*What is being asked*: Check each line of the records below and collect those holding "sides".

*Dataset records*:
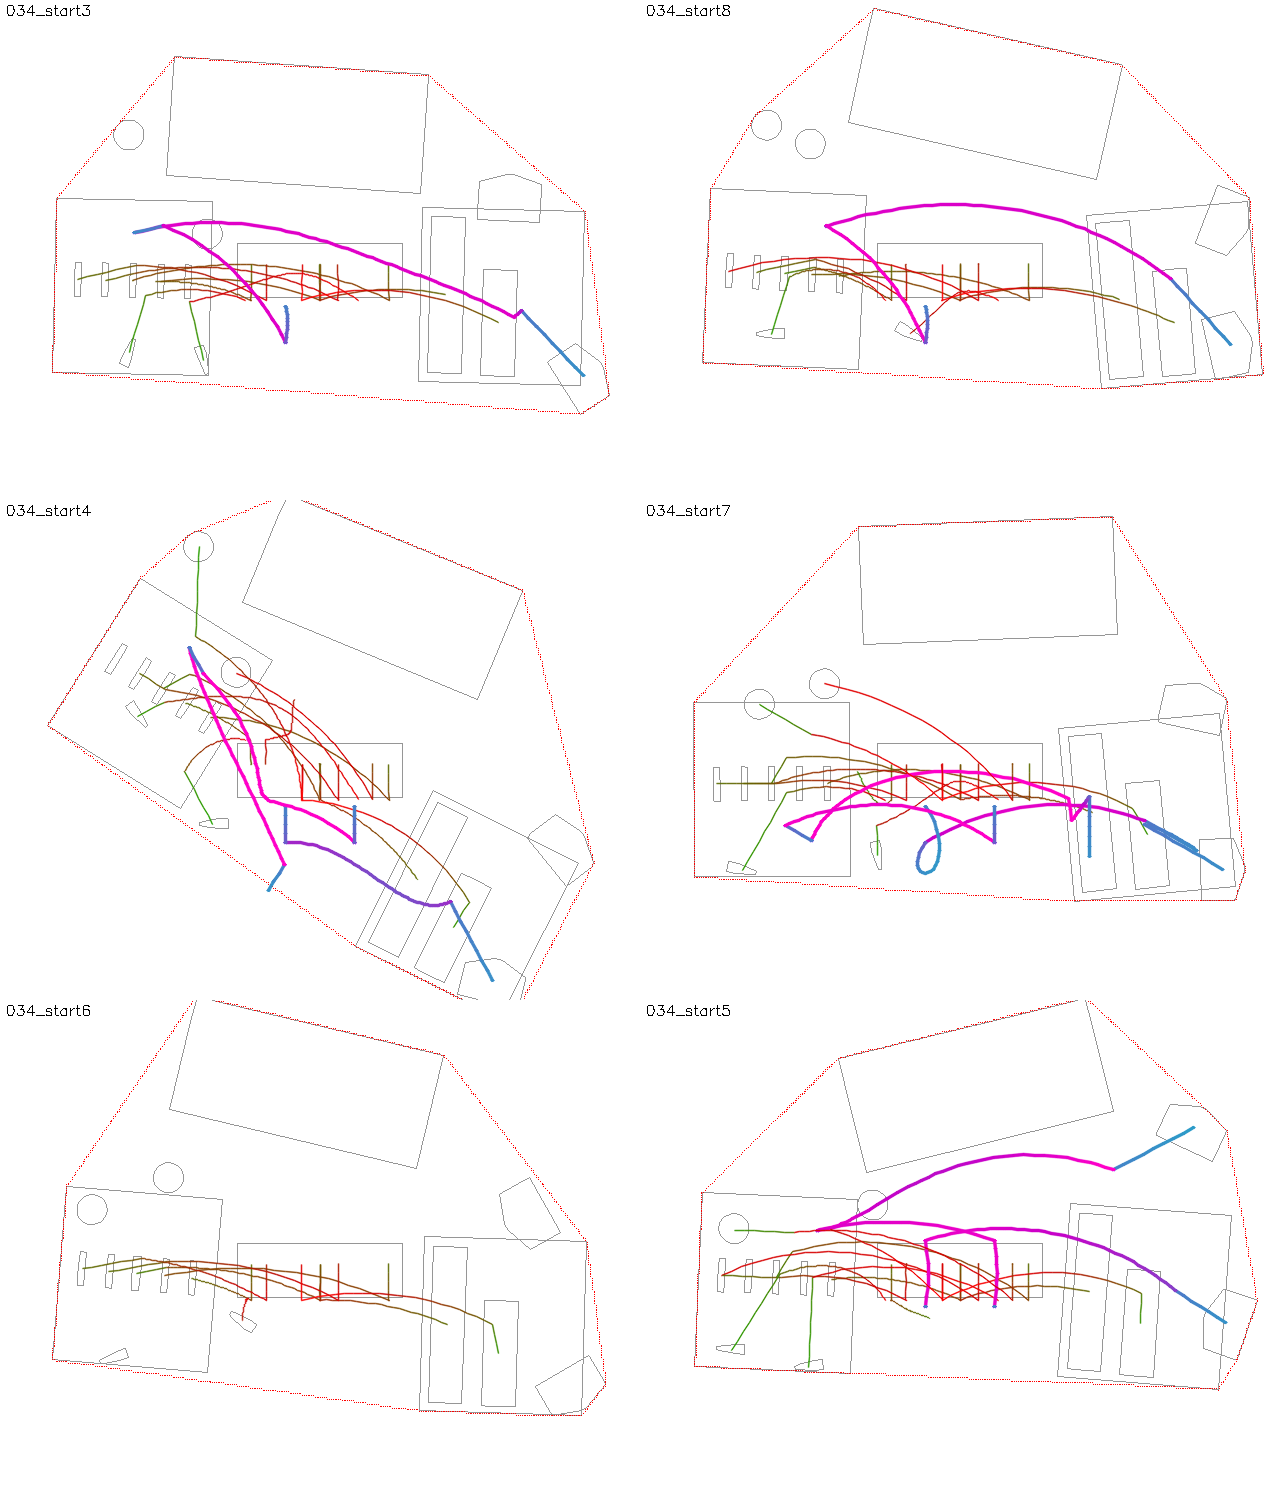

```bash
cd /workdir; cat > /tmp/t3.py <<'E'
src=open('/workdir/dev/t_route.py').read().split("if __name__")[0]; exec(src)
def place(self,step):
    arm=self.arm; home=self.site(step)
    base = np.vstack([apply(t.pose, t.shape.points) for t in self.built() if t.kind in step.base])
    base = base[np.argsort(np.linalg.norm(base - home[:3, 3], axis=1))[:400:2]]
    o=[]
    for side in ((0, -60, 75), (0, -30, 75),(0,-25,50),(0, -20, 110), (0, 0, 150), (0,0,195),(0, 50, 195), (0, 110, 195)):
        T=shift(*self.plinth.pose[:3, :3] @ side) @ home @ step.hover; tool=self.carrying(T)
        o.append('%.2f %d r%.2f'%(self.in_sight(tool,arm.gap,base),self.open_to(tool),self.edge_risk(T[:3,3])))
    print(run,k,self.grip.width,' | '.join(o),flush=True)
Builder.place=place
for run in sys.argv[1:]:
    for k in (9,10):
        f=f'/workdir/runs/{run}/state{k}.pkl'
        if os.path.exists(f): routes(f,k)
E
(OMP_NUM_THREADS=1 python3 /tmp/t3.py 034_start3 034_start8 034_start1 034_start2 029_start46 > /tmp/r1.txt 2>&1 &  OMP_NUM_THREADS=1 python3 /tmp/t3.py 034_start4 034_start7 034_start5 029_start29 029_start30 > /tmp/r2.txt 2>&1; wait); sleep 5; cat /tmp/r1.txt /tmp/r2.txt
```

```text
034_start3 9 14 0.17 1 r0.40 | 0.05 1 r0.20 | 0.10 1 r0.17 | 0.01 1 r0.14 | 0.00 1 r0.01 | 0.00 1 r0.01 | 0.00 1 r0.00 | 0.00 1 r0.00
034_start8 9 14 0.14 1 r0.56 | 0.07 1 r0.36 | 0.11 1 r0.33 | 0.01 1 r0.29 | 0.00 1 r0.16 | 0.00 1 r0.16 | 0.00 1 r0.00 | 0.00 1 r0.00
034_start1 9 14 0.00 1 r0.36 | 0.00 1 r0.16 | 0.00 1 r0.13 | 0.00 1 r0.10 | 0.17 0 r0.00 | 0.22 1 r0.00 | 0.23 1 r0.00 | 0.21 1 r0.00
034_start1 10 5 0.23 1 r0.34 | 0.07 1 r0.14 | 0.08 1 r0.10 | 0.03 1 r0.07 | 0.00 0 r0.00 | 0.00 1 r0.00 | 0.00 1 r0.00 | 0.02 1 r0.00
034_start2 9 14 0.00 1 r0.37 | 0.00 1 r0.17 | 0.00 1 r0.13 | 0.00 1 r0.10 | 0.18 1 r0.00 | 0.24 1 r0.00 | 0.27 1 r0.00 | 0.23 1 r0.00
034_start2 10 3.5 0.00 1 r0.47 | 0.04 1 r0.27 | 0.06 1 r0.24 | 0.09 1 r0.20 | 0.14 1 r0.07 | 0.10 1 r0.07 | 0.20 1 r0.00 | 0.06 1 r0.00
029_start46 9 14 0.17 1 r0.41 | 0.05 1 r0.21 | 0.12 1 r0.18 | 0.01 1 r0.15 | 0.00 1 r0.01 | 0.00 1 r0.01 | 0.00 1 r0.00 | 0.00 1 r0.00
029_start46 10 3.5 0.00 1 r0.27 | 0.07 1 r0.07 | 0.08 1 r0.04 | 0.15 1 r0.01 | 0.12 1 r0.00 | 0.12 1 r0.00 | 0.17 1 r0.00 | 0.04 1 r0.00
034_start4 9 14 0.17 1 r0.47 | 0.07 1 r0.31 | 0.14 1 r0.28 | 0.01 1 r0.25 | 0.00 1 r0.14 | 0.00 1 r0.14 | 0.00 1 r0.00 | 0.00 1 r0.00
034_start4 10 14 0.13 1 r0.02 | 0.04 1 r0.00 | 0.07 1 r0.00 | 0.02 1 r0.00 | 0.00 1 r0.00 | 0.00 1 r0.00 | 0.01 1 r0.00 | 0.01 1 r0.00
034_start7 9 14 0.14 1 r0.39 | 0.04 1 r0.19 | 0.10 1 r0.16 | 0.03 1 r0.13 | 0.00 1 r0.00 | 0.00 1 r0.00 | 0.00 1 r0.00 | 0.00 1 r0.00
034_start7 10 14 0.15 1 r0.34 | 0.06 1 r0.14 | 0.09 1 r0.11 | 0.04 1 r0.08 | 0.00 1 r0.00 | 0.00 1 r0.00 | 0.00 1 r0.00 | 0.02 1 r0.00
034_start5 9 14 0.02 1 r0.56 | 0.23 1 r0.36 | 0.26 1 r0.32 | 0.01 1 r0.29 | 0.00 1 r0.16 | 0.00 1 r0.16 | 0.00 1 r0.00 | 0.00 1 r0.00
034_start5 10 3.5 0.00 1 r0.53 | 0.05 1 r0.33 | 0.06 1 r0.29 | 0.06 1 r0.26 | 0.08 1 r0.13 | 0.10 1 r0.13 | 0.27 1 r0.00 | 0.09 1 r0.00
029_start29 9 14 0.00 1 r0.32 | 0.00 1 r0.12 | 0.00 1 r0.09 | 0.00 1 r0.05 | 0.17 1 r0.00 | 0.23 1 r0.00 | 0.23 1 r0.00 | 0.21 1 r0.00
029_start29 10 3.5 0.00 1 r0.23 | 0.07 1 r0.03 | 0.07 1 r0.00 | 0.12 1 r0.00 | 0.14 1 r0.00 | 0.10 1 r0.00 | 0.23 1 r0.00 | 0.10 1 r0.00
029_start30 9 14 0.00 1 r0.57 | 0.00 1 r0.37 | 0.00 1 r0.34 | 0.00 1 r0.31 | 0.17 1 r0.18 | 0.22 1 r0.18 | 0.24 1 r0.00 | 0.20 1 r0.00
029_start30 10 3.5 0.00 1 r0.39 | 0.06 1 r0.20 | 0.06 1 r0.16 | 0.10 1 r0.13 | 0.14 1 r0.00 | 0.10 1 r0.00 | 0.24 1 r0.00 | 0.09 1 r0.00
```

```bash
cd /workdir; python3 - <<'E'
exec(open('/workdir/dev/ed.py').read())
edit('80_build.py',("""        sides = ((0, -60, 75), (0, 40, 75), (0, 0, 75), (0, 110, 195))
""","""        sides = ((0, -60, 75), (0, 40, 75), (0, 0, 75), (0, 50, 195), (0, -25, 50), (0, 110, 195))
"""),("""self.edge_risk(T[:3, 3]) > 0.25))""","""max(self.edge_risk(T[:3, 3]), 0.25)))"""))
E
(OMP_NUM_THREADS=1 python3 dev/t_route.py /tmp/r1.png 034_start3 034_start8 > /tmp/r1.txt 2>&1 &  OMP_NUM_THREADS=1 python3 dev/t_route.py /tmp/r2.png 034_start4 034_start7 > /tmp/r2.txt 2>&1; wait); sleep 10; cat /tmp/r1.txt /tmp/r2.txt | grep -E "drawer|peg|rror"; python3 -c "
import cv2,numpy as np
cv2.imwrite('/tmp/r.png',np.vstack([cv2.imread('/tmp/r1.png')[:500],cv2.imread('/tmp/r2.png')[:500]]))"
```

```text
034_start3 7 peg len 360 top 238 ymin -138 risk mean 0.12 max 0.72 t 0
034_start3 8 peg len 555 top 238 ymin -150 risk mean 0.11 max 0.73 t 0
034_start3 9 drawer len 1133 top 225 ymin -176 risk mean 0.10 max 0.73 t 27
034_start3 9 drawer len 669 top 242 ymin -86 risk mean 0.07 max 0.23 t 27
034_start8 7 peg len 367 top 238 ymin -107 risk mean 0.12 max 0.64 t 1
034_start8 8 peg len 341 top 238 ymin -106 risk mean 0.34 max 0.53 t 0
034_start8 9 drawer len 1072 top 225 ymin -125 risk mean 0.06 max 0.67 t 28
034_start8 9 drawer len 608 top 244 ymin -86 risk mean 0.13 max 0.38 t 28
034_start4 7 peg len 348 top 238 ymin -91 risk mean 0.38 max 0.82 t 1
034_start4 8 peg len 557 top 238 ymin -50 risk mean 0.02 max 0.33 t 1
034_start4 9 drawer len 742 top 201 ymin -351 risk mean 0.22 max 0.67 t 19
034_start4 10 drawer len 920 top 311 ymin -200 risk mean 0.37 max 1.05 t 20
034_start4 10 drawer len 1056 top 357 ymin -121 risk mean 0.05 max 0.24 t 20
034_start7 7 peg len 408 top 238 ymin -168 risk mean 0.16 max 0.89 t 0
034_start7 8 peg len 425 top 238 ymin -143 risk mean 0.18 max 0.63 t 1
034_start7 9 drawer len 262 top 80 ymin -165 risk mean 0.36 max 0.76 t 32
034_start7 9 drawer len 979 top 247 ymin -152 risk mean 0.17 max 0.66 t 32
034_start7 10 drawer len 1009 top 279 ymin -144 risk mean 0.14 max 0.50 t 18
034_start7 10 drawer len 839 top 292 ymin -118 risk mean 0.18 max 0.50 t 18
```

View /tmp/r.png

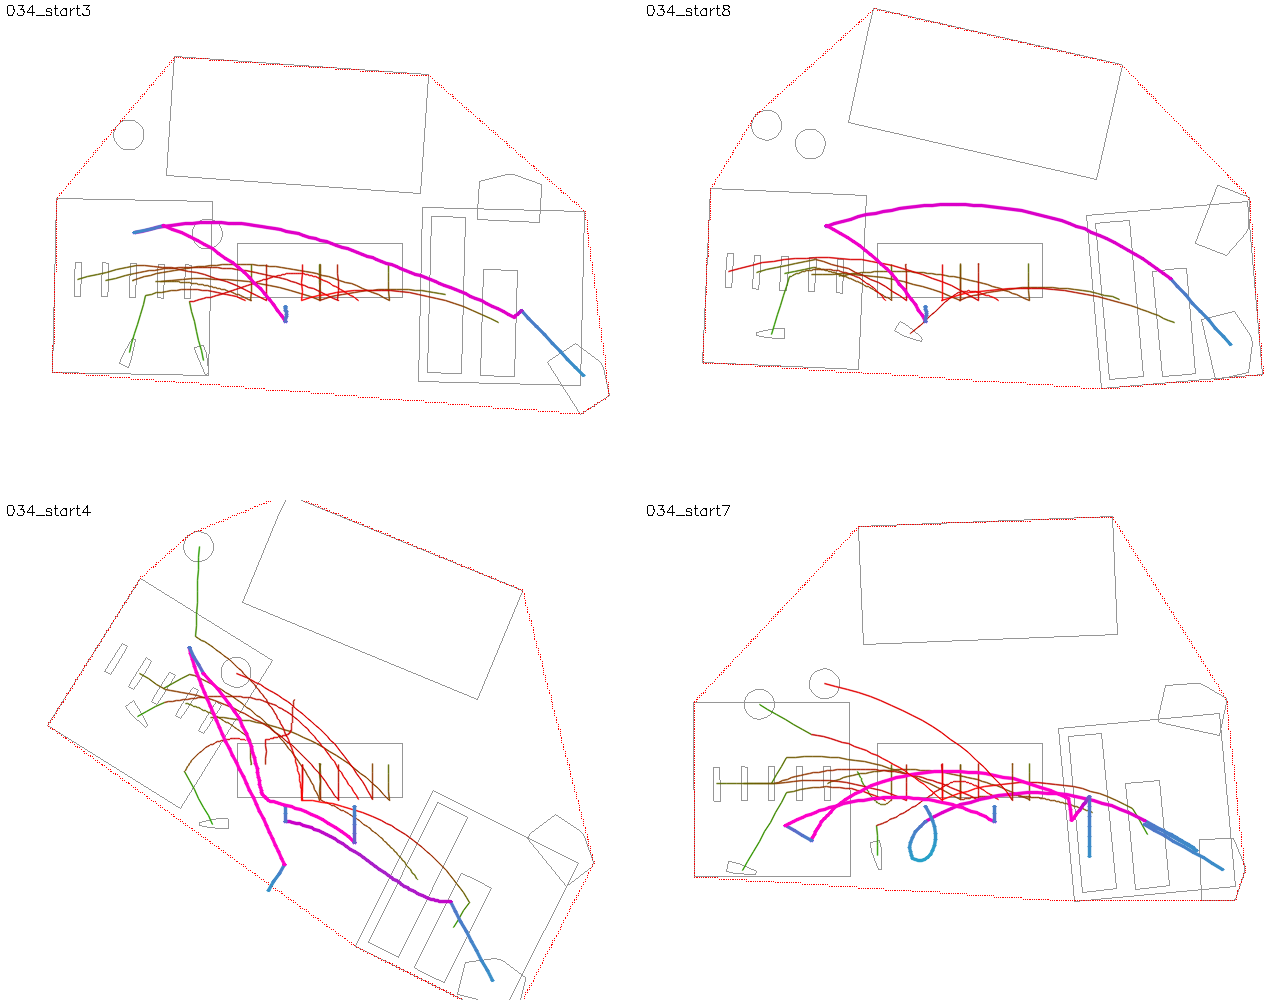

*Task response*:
edit('80_build.py',("""        sides = ((0, -60, 75), (0, 40, 75), (0, 0, 75), (0, 110, 195))
""","""        sides = ((0, -60, 75), (0, 40, 75), (0, 0, 75), (0, 50, 195), (0, -25, 50), (0, 110, 195))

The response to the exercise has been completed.